Over the course of the century chronicling the helm of slavery, the emancipation, and the push for civil, equal, and human rights, black literary scholars have pressed to have their voice heard in the midst a country that would dare classify a black as a second class citizen. Often, literary modes of communication were employed to accomplish just that. Black scholars used the often little education they received to produce a body of works that would seek to beckon the cause of freedom and help blacks tarry through the cruelties, inadequacies, and inconveniences of their oppressed condition. To capture the black experience in America was one of the sole aims of black literature. However, we as scholars of these bodies of works today are often unsure as to whether or not we can indeed coin the phrase “Black Literature” or, in this case, “Black poetry”. Is there such a thing? If so, how do we define the term, and what body of writing can we use to determine the validity of the definition.

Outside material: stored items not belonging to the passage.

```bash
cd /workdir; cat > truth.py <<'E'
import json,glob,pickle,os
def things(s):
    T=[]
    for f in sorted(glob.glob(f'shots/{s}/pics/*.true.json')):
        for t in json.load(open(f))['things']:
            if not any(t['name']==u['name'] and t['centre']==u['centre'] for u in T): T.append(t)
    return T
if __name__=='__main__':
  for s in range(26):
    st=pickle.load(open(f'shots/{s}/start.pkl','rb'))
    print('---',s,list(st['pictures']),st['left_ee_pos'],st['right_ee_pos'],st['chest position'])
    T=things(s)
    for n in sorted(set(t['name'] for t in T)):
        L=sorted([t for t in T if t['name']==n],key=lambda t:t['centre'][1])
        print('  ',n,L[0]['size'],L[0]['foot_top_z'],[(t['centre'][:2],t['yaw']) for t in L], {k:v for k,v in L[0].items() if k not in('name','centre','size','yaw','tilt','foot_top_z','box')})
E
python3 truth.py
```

Such is the aim of this essay because we can indeed call a poem “Black”. We can define “Black poetry” as a body of writing written by an African-American in the United States that formulates a concentrated imaginative awareness of an experience or set of experiences inextricably linked to black people, characterizes a furious call or pursuit of freedom, and attempts to capture the black condition in a language chosen and arranged to create a specific emotional response through meaning, sound, and rhythm. An examination of several works of poetry by various Black scholars should suffice to prove that the definition does hold and that “Black Poetry” is a term that we can use.